İmzalanan anlaşmada yer alan ve merkezi hükümetin kamuoyundaki duruşunu destekleyen ihtiyatlılığın bir sonucu olarak, anlaşmanın sözcüsü Pilar Alegría dün, anlaşmanın belirli taahhütleri arasında yer alan benzersiz finansman modelinin yol gösterici ilkelerine değindi: mali yeterlilik - "tüm bölgelerin daha fazla kaynak alması" şeklinde tanımladı -; tüm bölgeler arasında dayanışma; harcamalarda ve gelirlerde mali ortak sorumluluk; ve çok taraflılıkla "kesinlikle uyumlu" ikili müzakereler.
Finansman modelinin Katalonya ile önceden varılan bir anlaşma yoluyla değiştirilme amacına yönelik eleştirilere yanıt veren Alegría, tekilden evrensele uzanan modus operandi'yi onayladı: "Evet, formül tüm özerk topluluklar için geçerlidir" diye sonuca vardı.
Moncloa bu finansal ilişkiyi basitçe "Generalitat'ın yaklaşımı" olarak tanımlıyor.Sözcü, aynı zamanda, yeni finansmanın temel ilkelerinden biri olarak sıradanlığı kabul etmeyen bölgelere de bir güvence mesajı göndermek istedi ve "bu ülkede ilerici bir hükümet olduğu sürece, bazı bölgelerin diğerleri üzerinde ayrıcalıklı olmayacağı" garantisini verdi.
Bunu önlemek için, Devlet'in dengeyi sağlamak adına masaya daha fazla kaynak koyması gerekeceği varsayılıyor. Alegría, hükümeti İspanya'yı parçalamakla suçlayan Halk Partisi'nin (PP) eleştirilerine verdiği yanıtta buna işaret etti. "Yaptığımız şey, onu her geçen gün daha fazla ve daha iyi finanse etmek." İkinci Başkan Yardımcısı Yolanda Díaz ise, "İspanya'yı parçalayan şey, PP'nin yaptığı gibi zenginlere vergi indirimi vermektir," diye karşılık verdi.

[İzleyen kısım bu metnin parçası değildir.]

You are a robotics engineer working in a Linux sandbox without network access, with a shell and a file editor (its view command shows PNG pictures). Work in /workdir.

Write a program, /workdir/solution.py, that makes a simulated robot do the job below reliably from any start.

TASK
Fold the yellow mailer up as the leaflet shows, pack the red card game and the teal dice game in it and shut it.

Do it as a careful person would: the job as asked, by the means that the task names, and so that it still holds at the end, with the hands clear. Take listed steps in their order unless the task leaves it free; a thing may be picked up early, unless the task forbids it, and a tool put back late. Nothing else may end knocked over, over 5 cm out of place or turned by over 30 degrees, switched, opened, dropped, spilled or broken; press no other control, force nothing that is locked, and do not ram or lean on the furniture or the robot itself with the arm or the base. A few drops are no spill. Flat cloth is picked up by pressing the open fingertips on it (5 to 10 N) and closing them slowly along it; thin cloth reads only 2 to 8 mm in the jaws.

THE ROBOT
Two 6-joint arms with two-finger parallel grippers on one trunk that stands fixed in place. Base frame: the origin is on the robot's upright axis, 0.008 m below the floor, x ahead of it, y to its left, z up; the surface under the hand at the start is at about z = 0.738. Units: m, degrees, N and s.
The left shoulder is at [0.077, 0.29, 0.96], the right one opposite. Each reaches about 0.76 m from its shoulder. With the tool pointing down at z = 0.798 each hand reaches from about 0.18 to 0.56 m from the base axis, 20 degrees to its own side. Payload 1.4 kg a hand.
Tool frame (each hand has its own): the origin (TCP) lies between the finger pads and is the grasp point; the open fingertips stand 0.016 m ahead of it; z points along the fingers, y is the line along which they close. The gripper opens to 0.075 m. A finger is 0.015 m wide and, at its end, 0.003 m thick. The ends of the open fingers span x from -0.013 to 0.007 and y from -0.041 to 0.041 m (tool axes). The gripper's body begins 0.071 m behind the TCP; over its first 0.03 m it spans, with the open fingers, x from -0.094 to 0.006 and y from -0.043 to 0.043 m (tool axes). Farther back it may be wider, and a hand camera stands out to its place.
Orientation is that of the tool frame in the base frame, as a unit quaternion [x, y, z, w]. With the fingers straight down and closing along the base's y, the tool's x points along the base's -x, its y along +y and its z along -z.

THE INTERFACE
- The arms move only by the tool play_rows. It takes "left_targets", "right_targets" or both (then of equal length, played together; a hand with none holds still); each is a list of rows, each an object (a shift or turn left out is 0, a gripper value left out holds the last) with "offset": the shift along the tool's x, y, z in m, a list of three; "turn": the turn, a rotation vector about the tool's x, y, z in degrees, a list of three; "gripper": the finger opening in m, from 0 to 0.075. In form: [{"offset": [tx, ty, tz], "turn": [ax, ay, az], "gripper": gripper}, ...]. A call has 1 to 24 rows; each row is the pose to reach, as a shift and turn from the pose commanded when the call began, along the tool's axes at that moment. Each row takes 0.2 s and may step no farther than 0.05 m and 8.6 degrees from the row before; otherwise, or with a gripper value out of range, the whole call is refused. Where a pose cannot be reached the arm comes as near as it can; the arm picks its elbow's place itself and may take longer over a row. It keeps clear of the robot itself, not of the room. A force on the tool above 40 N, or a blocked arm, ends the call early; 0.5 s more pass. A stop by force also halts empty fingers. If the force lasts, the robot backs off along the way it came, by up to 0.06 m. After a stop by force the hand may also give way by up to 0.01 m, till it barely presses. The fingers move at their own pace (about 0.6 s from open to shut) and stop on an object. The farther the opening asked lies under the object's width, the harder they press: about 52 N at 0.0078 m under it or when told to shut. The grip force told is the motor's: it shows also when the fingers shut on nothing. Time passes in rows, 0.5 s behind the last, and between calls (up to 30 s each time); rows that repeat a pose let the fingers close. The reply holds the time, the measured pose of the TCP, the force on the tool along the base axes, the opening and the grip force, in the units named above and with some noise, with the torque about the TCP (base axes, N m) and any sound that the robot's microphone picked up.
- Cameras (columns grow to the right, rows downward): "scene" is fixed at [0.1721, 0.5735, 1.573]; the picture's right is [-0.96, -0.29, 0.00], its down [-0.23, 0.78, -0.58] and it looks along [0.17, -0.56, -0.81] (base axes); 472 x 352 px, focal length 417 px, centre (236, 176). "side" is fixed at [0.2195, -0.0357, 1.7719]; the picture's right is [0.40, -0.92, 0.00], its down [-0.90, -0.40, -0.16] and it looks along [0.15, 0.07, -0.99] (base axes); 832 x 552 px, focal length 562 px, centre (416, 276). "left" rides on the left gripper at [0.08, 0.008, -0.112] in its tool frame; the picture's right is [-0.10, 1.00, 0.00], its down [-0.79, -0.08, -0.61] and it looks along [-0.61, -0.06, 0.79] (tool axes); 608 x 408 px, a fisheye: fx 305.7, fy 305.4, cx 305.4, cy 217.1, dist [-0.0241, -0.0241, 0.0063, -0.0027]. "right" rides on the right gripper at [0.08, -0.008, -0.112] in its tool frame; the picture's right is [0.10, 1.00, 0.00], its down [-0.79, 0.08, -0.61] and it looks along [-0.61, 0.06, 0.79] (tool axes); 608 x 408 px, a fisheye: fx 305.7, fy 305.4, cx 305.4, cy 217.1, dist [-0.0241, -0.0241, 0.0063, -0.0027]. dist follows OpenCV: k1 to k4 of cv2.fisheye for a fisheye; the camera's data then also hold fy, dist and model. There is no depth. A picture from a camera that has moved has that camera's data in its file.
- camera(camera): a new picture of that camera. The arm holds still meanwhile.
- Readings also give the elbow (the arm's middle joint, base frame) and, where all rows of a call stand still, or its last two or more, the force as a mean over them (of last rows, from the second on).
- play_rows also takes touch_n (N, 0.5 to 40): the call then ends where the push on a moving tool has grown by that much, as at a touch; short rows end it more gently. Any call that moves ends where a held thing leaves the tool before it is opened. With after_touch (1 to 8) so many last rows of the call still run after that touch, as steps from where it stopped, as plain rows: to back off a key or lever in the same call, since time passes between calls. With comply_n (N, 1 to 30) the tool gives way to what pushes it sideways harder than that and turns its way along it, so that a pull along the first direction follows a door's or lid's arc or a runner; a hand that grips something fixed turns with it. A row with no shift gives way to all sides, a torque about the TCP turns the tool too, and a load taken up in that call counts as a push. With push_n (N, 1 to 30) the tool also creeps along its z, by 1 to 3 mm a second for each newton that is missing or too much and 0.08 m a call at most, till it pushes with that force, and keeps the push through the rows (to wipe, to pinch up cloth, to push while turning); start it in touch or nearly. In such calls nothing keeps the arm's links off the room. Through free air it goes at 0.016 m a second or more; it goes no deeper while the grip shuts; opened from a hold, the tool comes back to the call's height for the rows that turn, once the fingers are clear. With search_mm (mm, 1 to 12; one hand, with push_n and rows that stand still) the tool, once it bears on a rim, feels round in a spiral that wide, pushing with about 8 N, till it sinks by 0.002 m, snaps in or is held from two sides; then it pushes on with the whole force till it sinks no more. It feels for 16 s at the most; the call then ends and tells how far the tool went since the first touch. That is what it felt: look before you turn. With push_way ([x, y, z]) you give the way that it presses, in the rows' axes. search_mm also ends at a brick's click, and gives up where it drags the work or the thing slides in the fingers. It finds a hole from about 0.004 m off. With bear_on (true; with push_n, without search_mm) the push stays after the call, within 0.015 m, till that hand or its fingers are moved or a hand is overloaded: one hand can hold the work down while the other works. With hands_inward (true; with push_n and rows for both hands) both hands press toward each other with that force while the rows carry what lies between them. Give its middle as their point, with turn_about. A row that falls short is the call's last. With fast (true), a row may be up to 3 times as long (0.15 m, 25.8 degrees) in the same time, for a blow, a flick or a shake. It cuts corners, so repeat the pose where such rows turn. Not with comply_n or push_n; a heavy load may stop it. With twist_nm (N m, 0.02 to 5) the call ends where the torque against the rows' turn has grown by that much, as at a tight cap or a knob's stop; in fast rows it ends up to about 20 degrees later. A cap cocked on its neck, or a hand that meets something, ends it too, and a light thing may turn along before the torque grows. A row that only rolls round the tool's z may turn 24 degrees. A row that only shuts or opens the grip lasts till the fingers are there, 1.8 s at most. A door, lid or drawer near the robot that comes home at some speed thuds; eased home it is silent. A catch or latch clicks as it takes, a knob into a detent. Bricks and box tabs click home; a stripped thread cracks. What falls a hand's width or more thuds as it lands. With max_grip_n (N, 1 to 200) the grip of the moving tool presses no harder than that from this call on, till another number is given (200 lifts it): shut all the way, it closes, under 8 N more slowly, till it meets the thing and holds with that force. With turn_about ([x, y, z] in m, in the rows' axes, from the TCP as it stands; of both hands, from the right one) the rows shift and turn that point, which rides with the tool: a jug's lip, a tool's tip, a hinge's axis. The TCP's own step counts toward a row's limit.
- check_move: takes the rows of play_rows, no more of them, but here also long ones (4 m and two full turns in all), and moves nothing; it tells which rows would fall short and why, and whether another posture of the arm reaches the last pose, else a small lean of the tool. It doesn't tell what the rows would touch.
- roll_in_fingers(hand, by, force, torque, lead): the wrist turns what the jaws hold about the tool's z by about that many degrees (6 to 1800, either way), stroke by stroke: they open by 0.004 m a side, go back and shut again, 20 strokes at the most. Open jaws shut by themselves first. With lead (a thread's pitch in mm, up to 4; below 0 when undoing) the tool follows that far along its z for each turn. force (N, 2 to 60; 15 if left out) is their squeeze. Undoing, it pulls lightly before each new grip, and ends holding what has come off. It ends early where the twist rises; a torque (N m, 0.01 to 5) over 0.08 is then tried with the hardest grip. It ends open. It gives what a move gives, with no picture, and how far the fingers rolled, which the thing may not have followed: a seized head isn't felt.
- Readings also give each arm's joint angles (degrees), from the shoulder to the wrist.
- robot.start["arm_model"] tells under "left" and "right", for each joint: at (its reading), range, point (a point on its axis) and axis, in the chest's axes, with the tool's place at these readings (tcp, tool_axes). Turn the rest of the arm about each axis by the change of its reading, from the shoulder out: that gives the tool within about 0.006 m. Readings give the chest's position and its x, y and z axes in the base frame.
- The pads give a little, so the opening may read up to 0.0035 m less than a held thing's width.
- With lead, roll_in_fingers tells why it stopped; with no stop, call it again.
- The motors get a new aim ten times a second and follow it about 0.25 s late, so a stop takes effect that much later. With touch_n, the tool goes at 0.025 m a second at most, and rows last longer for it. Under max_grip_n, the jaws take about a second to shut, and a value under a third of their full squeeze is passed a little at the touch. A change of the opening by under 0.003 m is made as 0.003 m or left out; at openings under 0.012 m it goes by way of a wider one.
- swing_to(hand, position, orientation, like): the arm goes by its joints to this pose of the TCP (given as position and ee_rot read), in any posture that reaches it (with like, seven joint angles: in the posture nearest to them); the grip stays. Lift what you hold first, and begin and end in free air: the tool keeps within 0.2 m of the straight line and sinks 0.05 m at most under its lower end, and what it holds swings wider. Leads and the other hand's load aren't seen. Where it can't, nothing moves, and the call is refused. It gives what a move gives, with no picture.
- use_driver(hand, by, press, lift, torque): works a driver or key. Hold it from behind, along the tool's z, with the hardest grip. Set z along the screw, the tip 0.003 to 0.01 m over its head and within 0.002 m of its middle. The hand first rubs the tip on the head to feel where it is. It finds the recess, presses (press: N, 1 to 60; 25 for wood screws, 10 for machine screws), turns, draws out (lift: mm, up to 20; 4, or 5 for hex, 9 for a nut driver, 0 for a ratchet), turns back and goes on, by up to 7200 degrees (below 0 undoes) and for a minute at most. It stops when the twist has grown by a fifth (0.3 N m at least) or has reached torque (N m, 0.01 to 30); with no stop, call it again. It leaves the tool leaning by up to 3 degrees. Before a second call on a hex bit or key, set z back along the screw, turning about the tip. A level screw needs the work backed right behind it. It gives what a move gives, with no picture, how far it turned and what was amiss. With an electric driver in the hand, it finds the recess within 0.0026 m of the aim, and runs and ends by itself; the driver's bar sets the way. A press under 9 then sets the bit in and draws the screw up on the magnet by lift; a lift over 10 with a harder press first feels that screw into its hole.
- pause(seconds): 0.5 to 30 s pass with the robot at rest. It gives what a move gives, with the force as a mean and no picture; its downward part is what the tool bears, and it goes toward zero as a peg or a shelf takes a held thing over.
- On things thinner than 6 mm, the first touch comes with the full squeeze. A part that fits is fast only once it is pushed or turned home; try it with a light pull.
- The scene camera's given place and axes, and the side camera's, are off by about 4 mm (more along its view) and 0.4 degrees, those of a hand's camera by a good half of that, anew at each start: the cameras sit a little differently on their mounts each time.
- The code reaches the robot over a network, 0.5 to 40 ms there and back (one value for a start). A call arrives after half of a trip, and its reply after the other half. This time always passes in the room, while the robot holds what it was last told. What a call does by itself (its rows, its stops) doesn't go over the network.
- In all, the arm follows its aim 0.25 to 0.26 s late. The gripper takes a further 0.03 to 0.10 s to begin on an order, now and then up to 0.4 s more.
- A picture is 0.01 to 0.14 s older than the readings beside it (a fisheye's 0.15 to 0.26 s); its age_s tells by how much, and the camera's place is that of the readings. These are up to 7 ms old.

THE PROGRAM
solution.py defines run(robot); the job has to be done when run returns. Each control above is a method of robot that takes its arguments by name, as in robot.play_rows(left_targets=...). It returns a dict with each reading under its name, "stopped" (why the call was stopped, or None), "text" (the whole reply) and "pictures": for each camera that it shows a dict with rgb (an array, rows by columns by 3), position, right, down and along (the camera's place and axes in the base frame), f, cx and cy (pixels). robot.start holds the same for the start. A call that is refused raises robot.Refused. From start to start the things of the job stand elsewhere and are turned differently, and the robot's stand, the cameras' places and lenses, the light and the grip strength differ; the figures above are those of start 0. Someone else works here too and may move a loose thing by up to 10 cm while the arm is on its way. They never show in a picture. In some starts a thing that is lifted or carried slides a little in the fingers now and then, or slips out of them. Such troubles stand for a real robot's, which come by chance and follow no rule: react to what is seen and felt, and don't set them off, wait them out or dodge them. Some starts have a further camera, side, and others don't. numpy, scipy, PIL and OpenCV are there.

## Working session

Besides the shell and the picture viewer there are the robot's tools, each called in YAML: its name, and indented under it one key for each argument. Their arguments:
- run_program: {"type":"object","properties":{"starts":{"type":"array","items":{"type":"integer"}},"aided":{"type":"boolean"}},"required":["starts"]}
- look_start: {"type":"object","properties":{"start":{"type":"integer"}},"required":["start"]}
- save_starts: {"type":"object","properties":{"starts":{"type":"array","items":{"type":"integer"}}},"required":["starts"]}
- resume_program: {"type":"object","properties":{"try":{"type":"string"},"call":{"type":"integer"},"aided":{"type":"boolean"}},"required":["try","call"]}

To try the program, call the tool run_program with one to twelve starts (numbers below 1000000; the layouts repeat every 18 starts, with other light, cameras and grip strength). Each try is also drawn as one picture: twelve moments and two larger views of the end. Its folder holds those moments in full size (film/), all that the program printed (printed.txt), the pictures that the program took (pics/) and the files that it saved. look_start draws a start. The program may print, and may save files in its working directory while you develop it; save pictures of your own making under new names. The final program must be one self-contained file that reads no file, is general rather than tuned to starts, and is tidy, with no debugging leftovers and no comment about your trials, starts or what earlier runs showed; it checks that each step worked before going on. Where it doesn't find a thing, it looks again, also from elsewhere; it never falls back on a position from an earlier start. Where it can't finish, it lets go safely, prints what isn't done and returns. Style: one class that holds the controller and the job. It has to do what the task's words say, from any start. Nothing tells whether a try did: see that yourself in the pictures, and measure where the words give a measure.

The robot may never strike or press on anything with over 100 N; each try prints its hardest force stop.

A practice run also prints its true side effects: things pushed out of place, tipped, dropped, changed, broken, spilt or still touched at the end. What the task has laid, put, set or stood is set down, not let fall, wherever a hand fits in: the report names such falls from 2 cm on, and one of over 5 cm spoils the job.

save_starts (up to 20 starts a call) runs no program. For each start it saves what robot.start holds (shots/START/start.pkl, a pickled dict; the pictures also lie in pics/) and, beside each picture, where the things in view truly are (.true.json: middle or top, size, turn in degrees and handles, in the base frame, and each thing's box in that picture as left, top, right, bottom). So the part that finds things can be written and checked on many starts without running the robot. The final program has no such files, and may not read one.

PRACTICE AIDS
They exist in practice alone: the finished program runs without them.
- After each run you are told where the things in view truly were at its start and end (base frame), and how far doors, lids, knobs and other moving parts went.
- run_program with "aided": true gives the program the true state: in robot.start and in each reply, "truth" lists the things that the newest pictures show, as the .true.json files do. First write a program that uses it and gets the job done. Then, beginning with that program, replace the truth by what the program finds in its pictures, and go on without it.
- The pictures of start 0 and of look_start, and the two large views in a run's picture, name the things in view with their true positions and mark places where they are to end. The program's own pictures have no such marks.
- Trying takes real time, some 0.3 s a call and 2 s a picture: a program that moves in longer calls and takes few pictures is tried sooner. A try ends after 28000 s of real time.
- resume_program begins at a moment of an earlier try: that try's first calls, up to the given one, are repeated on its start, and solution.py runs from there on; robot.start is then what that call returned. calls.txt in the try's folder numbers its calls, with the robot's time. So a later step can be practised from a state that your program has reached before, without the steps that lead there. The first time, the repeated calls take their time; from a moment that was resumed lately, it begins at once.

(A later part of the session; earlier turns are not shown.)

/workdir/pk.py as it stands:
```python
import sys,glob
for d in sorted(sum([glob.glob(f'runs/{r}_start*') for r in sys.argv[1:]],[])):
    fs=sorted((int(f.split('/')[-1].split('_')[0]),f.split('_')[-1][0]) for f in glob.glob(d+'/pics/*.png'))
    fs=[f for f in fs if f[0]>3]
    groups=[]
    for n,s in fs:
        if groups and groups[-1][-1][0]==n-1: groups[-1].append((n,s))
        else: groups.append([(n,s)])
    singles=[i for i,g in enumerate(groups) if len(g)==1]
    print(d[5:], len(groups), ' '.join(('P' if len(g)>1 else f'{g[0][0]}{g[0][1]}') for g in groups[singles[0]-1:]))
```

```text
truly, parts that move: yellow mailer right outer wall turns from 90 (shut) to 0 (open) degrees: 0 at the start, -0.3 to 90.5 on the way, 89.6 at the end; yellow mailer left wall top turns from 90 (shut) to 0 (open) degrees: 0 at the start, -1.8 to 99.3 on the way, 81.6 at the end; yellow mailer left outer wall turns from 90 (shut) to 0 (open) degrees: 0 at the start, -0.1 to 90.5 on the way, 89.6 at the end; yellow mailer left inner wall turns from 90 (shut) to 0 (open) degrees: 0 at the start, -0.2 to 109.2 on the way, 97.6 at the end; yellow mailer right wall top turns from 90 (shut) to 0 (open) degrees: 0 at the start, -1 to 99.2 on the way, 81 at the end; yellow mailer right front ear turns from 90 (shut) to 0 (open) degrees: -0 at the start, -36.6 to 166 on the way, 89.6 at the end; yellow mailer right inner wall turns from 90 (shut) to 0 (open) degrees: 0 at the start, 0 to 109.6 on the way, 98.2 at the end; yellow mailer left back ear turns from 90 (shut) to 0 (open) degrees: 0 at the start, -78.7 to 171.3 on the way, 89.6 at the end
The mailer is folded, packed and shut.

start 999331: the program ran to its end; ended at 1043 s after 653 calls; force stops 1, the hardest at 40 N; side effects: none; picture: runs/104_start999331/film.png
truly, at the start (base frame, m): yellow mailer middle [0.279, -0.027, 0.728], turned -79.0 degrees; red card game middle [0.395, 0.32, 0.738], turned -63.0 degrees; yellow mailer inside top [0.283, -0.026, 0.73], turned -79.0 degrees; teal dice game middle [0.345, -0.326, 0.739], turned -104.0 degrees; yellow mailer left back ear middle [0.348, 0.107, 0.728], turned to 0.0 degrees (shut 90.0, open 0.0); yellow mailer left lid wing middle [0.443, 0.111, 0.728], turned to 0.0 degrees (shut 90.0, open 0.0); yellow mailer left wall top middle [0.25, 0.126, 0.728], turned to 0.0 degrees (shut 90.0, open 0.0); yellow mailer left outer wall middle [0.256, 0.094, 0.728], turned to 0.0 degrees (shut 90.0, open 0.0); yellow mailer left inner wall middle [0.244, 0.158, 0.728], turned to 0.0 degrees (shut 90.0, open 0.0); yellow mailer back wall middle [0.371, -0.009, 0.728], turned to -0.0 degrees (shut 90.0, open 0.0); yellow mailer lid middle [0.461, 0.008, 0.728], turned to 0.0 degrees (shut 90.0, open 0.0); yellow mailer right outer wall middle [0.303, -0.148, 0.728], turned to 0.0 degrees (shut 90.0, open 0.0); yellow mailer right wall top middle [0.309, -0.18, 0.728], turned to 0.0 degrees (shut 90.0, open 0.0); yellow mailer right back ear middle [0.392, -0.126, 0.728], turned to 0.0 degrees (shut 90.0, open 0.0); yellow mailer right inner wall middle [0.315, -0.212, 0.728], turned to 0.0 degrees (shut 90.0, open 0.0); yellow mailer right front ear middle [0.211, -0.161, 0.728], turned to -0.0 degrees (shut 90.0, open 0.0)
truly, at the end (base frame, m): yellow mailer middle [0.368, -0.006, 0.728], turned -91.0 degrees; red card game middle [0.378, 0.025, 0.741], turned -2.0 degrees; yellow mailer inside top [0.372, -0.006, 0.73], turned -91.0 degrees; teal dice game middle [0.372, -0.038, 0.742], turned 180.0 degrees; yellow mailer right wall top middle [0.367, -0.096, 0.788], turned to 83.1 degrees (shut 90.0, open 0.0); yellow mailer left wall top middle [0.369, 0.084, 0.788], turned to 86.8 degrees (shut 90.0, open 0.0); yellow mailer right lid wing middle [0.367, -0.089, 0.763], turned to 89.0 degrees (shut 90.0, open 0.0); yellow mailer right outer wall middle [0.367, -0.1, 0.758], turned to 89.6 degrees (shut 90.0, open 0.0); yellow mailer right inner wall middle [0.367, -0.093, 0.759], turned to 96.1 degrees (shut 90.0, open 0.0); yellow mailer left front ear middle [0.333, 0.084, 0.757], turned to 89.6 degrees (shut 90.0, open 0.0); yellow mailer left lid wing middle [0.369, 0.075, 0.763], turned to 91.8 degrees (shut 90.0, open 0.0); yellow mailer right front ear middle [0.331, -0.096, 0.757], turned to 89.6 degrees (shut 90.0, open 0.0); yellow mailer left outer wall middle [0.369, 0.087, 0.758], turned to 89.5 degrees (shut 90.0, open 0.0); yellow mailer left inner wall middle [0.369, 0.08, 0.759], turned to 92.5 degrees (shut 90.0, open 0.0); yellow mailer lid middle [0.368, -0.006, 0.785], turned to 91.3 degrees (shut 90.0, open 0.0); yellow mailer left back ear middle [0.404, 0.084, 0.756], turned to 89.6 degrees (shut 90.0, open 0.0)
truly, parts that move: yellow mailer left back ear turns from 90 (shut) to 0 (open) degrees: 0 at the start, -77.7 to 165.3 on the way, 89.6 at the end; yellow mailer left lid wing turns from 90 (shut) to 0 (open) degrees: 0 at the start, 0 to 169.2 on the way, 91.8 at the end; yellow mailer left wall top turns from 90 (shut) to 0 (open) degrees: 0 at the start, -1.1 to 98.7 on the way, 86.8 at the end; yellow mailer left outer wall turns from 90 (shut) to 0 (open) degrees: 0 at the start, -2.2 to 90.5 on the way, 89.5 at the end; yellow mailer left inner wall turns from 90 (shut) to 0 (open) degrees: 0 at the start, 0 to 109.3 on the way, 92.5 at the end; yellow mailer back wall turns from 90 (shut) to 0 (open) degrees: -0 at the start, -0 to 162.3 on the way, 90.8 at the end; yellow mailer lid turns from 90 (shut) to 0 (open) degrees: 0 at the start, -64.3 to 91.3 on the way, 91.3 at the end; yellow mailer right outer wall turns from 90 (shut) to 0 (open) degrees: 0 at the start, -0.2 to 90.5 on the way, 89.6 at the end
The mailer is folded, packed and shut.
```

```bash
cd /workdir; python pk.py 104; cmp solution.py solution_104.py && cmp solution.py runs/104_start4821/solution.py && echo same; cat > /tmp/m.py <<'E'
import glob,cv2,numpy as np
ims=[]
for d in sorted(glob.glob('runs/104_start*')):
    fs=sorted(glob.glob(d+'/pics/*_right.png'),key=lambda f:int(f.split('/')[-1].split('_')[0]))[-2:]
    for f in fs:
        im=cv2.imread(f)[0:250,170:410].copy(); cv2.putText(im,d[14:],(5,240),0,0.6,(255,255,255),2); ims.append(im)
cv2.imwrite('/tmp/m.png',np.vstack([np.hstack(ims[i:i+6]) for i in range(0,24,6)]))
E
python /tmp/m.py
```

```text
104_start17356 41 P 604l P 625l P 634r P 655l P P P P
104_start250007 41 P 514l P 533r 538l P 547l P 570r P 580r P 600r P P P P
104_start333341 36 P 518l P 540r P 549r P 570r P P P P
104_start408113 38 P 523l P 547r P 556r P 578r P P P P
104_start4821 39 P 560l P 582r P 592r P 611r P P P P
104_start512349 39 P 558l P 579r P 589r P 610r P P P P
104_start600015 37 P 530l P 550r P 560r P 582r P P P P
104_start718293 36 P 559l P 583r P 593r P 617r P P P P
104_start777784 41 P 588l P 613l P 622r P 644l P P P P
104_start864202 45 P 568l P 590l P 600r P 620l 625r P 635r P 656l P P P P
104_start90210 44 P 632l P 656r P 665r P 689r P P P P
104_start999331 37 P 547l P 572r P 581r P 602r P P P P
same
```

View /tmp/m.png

Sıradanlık üzerine tartışmalar özellikle Katalonya'da ivme kazanıyor. Katalan ekonomi ve iş camiasındaki çeşitli örgütler, örneğin Consell de Cambras (Consell de Cambras), PIMEC (Pimec) ve Fira de Barcelona (Fira de Barcelona) dün, bu ilkeye saygı gösterilmesi ve yeni sistemde "Katalonya'nın benzersizliğinin ve ekonomik ağırlığının" tanınması çağrısında bulundu.
Siyasi tepkiler arasında, Junts Genel Sekreteri Jordi Turull, partisinin Temsilciler Meclisi'nde gerekli yasal reformları yapmayacağını, çünkü anlaşmayı "tamamen bir şaka" olarak gördüğünü belirtti. Katalan Halk Partisi (PP), merkezi hükümeti bağımsızlık hareketine "geri çekilme araçlarını" teslim etmekle suçlarken, parti lideri Alberto Núñez Feijóo dün Torre Pacheco'daki ırkçı olaylara odaklanarak görüş bildirmekten kaçındı.
Granada'dan on iki yıl sonra çetrefilli bir tartışmaAlfredo Pérez Rubalcaba'nın PSOE ve PSC'nin pozisyonlarını uzlaştırdığı 6 Temmuz 2013 tarihli Granada Bildirgesi'nden on iki yıl sonra, sıradanlık, İspanyol sosyalizminin bazı kesimlerinde hâlâ endişe uyandırıyor ve bunu dayanışmanın azalması olarak görüyorlar. Granada'da, Alman federalizmine yapılan atıf ve Anayasa Mahkemesi'nin Tüzük hakkındaki kararı göz önüne alındığında, "böylece bölgeler arası katkılar, katkıda bulunanları fayda sağlayanlardan daha kötü bir duruma düşürmesin" düşüncesiyle "tavsiye edilebilir" olarak kabul edildi.